If you want to provide more OS configuration files through ignition you must make the necessary changes in file vm/ignition.tf. If one for example wanted to add static routes to the resulting RHCOS VM then the following highlighted changes would create file /etc/sysconfig/network-scripts/route-ens192 after the OS boots (add a route.tmpl file with the appropriate static routes next to the ignition.tf script)::

35
36
37
38
39
40
41
42
43
44
45
46
47
48
49
50
51
52
53
54
55
56
57
58
59
data "ignition_file" "static_routes" {
  for_each = var.hostnames_ip_addresses

  filesystem = "root"
  path       = "/etc/sysconfig/network-scripts/route-ens192"
  mode       = "420"

  content {
    content = file("${path.module}/route.tmpl")
  }
}

data "ignition_config" "ign" {
  for_each = var.hostnames_ip_addresses

  append {
    source = local.ignition_encoded
  }

  files = [
    data.ignition_file.hostname[each.key].rendered,
    data.ignition_file.static_ip[each.key].rendered,
    data.ignition_file.static_routes[each.key].rendered,
  ]
}

Run terraform init

This will intitialize this working directory with all the necessary plugins.

Run terraform apply

Type yes if everything looks ok for the VMs to be created.

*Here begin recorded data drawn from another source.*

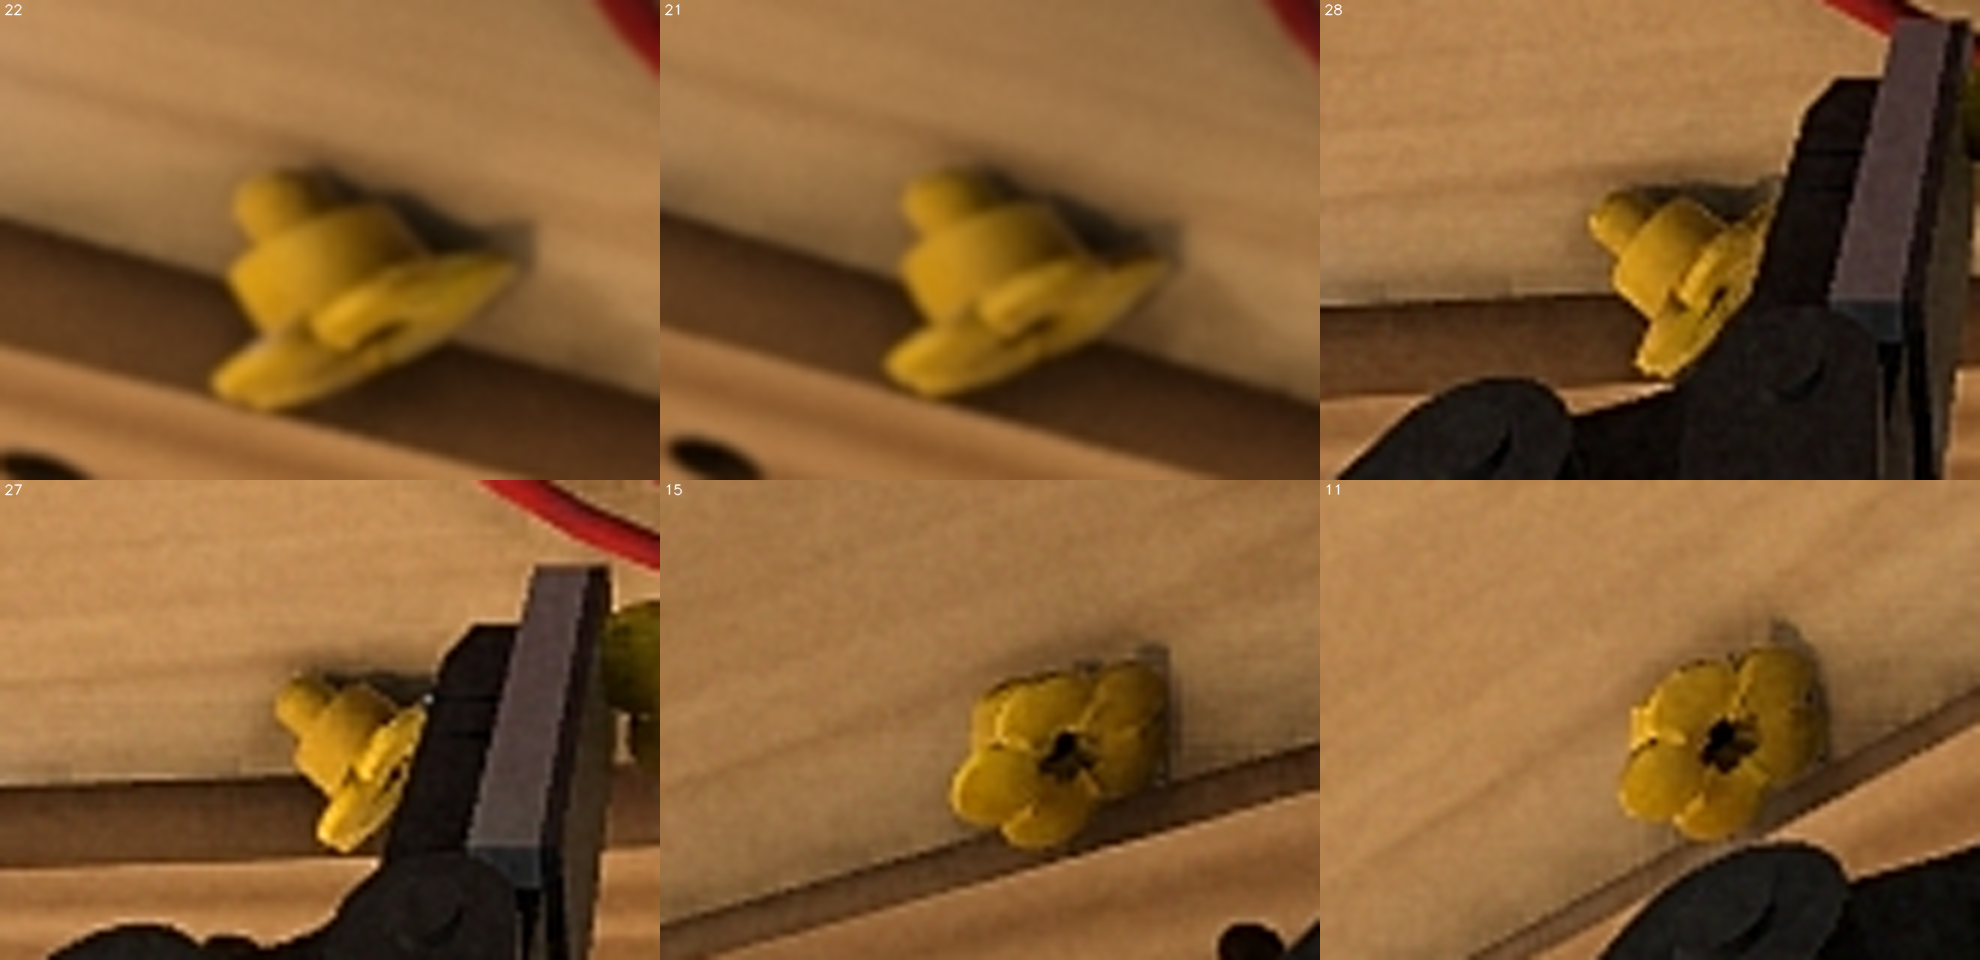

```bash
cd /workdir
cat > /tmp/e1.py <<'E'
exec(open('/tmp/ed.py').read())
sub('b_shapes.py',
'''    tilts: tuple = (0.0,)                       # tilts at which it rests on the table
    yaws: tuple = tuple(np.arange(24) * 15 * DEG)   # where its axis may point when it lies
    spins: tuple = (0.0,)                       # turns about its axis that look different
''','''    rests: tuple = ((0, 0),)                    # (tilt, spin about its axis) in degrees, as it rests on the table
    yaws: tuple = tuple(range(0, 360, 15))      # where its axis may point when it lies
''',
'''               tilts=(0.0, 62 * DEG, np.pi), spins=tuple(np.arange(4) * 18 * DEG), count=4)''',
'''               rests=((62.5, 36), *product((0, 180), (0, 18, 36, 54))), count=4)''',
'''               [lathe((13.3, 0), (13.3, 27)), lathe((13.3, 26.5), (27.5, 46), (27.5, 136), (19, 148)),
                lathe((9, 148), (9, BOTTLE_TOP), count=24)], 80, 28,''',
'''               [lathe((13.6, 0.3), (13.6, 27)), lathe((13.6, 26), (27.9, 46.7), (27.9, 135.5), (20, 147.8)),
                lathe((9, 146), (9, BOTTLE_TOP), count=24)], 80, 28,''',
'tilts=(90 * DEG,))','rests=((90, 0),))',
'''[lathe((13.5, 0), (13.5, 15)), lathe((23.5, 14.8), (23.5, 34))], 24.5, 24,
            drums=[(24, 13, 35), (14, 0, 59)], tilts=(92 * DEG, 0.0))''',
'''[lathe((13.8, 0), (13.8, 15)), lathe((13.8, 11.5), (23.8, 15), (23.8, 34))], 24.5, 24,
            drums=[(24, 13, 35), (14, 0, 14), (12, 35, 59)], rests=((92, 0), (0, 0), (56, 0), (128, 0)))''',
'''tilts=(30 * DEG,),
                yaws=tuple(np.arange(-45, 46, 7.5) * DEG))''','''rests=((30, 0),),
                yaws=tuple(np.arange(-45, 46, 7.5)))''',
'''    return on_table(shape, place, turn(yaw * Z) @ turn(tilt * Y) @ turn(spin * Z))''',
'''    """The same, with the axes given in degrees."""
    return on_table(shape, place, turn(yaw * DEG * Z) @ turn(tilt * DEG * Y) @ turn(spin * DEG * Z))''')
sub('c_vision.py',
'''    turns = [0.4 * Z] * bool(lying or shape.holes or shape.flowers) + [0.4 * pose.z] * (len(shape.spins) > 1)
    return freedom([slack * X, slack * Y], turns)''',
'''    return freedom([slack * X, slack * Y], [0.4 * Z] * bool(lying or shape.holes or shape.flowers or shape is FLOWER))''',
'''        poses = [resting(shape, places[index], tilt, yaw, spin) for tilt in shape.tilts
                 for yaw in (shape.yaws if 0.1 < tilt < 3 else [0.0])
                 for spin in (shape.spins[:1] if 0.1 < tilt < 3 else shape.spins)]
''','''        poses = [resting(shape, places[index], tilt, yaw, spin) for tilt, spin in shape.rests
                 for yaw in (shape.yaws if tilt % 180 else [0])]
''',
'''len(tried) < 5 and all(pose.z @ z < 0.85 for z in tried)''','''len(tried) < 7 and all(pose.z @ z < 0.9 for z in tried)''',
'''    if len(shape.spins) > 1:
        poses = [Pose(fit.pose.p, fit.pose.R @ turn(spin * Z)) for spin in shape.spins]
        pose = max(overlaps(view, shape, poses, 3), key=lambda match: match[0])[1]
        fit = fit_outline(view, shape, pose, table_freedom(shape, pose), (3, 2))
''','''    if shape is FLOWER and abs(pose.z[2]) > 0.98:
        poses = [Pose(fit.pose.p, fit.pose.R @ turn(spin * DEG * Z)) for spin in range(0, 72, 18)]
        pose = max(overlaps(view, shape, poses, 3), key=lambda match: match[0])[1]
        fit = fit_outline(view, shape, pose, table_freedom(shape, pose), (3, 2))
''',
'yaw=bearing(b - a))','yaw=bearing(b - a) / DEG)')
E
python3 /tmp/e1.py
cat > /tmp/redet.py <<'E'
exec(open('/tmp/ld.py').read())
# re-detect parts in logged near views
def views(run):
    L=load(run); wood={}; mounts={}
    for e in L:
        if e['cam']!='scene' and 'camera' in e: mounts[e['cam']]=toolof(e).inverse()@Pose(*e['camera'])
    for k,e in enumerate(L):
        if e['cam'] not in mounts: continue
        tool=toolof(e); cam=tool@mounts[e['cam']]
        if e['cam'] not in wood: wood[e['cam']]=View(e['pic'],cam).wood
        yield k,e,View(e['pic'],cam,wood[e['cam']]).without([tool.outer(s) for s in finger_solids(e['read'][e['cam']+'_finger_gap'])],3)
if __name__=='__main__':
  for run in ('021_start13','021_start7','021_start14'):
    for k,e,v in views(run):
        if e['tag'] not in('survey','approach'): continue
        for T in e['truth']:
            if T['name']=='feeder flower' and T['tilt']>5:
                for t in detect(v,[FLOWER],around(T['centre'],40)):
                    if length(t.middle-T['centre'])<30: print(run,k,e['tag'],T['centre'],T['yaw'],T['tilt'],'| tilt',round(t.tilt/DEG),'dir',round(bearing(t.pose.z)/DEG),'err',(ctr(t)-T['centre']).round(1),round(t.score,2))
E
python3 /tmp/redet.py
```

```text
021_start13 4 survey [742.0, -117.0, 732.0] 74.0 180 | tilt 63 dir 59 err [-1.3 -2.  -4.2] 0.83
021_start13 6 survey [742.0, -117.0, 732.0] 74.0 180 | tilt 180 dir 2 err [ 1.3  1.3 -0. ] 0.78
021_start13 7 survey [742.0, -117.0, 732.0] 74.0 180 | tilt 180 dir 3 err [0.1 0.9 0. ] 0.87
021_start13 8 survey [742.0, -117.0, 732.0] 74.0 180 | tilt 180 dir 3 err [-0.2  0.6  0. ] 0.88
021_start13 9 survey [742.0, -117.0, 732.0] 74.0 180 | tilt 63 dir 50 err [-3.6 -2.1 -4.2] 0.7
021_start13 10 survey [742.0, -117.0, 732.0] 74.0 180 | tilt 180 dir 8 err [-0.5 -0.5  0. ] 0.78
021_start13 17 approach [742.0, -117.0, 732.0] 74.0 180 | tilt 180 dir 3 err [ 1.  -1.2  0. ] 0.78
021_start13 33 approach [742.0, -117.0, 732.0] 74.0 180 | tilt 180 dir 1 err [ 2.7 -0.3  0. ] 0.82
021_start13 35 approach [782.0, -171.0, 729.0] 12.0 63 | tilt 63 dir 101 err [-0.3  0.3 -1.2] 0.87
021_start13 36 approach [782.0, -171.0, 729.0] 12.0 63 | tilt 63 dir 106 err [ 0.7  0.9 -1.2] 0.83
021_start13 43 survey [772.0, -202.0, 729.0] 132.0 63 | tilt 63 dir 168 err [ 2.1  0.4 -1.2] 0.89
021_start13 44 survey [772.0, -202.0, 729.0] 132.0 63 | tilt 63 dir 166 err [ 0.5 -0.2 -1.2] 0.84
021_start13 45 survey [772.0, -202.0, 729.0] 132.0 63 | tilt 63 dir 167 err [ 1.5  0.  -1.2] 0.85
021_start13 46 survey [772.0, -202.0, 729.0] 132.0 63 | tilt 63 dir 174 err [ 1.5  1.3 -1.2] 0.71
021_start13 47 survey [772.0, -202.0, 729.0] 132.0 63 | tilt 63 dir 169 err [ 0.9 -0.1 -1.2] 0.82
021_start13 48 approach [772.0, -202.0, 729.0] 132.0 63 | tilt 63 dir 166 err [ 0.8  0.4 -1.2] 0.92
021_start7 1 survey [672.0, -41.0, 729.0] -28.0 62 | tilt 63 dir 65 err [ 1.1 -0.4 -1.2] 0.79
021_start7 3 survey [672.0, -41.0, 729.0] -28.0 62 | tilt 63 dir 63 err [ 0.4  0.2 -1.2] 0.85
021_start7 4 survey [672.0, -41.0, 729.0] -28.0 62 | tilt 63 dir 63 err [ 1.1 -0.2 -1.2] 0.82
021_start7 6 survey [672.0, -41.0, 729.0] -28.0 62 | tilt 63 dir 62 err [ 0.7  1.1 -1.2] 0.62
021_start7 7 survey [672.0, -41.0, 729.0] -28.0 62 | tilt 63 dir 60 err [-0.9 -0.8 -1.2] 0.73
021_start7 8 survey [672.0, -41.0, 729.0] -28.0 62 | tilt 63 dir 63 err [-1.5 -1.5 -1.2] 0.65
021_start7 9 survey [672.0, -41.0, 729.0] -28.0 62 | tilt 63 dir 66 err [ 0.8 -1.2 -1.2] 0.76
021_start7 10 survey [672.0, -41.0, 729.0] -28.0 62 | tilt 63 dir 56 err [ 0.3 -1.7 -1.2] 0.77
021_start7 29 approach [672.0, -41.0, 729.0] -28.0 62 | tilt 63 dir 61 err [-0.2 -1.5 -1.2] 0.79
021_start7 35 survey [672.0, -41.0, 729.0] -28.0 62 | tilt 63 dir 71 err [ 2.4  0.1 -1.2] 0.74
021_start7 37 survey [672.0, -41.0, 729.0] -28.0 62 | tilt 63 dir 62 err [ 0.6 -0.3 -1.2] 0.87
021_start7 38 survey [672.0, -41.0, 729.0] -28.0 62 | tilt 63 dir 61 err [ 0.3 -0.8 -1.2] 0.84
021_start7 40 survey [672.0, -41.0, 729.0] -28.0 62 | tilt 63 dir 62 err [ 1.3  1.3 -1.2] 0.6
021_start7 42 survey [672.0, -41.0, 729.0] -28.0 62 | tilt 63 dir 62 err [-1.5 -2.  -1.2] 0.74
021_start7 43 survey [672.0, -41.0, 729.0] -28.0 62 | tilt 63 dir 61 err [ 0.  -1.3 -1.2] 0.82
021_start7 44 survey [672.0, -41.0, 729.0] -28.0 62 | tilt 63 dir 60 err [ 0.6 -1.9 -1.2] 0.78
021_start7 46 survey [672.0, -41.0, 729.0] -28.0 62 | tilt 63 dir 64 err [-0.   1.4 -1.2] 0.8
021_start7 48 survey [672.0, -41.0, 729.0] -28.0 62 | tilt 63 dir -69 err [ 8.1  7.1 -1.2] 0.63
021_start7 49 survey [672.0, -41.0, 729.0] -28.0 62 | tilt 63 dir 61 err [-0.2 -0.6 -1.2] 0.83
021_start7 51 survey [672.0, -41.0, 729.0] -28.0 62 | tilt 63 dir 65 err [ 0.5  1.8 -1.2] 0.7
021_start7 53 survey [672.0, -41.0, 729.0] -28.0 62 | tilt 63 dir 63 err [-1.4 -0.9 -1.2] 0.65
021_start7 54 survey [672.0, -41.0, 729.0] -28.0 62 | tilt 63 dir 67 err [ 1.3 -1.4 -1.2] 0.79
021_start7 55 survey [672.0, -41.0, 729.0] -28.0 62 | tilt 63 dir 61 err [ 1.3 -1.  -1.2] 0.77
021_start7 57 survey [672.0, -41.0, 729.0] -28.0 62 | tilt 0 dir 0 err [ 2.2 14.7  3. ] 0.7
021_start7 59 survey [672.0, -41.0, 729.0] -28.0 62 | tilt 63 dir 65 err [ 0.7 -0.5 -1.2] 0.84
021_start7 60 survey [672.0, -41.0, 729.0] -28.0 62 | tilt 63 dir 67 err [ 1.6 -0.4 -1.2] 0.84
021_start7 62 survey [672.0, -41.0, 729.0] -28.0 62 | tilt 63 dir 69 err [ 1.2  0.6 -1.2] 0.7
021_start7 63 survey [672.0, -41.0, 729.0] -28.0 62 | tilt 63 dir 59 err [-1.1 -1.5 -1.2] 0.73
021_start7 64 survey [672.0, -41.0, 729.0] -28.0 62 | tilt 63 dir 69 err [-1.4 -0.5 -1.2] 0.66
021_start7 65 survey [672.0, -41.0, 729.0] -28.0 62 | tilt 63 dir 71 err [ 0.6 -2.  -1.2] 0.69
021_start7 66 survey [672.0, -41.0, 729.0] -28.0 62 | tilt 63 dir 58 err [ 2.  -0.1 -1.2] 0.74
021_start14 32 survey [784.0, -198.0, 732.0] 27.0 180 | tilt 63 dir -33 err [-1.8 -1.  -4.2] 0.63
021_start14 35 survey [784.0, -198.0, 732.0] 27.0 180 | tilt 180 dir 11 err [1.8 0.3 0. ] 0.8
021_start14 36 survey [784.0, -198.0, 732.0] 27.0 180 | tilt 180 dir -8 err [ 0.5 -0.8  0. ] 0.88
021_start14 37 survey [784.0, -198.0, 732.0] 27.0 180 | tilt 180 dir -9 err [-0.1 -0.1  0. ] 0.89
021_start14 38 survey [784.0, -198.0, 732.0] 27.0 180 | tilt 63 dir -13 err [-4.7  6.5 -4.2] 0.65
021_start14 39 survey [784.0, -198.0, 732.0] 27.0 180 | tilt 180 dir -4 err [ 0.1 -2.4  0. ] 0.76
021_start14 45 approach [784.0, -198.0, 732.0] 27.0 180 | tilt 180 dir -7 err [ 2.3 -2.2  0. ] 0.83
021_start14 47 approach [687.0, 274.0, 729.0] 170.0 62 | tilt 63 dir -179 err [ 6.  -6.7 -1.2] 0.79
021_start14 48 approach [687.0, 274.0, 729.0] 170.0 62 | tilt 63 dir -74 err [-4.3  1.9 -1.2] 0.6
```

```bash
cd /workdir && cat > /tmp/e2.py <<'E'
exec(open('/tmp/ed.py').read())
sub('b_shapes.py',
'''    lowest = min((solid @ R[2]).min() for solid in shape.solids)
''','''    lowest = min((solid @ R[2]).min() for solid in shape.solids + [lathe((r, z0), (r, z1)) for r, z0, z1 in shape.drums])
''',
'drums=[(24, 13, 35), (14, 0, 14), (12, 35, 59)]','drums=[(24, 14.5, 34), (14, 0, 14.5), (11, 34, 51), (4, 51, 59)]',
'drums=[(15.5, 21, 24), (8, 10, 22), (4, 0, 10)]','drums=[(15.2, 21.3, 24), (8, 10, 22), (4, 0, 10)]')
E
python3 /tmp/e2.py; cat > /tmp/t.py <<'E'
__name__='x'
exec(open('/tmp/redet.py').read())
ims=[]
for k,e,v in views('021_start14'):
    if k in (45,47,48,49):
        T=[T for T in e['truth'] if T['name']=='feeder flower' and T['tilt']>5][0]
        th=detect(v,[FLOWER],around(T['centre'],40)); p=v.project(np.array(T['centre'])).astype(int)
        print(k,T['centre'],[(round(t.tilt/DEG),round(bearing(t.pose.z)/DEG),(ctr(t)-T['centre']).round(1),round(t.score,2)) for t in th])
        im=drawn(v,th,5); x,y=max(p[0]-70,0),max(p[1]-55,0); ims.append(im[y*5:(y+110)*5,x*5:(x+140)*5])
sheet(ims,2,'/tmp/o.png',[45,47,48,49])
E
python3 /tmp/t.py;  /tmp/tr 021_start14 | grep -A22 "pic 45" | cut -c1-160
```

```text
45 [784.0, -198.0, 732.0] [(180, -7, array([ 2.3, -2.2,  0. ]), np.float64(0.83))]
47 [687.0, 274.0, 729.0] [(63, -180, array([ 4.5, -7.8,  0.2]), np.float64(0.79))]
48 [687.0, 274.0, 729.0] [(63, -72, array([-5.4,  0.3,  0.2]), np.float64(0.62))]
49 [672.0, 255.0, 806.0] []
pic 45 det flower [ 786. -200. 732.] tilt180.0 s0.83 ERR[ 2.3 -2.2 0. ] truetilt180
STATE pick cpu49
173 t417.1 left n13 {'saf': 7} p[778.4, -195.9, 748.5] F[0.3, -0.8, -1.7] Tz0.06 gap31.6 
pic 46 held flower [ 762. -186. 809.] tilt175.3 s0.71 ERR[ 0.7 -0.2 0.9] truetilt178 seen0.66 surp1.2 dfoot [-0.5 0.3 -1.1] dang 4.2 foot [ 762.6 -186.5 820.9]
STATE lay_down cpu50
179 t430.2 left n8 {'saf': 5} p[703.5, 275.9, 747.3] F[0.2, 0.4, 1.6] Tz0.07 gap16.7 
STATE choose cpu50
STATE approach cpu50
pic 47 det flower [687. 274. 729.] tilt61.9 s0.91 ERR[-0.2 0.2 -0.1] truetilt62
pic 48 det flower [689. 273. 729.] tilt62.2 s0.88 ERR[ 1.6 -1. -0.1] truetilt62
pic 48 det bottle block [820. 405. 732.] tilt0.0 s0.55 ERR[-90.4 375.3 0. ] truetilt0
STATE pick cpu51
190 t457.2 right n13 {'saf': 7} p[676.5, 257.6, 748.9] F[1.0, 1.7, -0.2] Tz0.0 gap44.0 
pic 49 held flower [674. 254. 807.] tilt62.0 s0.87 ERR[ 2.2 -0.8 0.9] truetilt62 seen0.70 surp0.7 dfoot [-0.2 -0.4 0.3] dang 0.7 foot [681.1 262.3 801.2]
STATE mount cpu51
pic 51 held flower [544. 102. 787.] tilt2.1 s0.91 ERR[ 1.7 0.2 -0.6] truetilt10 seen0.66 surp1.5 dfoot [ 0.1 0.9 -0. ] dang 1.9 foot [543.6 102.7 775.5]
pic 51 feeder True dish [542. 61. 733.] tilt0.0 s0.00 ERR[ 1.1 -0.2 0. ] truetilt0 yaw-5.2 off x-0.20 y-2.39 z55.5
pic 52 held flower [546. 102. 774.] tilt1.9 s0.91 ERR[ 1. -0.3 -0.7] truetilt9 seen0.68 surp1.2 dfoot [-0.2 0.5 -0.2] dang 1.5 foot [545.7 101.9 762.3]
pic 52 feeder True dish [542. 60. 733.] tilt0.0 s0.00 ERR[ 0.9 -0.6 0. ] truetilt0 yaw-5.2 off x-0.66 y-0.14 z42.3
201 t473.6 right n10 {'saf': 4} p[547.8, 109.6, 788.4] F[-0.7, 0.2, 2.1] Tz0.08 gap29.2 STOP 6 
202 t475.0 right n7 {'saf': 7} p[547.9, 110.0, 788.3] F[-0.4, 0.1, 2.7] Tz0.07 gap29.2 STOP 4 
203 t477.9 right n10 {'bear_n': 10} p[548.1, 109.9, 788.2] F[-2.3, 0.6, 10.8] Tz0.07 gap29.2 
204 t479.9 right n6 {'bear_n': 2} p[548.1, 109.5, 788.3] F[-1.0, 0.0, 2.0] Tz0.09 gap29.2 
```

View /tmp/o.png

Run openshift-install wait-for bootstrap-complete

Wait for the bootstrapping to complete.

Run openshift-install wait-for install-complete

Wait for the cluster install to finish. Enjoy your new OpenShift cluster.

Adding new RHCOS nodes

There are a number of RedHat knowledge base articles on how to add new RHCOS nodes (requires RedHat subscription):

I can happily report that none of these are required when running OpenShift 4.5+. You need only revisit terraform.tfvars configuration file, add IPs to the class of nodes you want to scale (control_plane_ip_addresses, infra_ip_addresses or compute_ip_addresses) and re-run terraform apply. The new nodes will be created, they will use the machine config provisioning API, received the latest configuration and join the cluster (take care to approve the corresponding CSRs).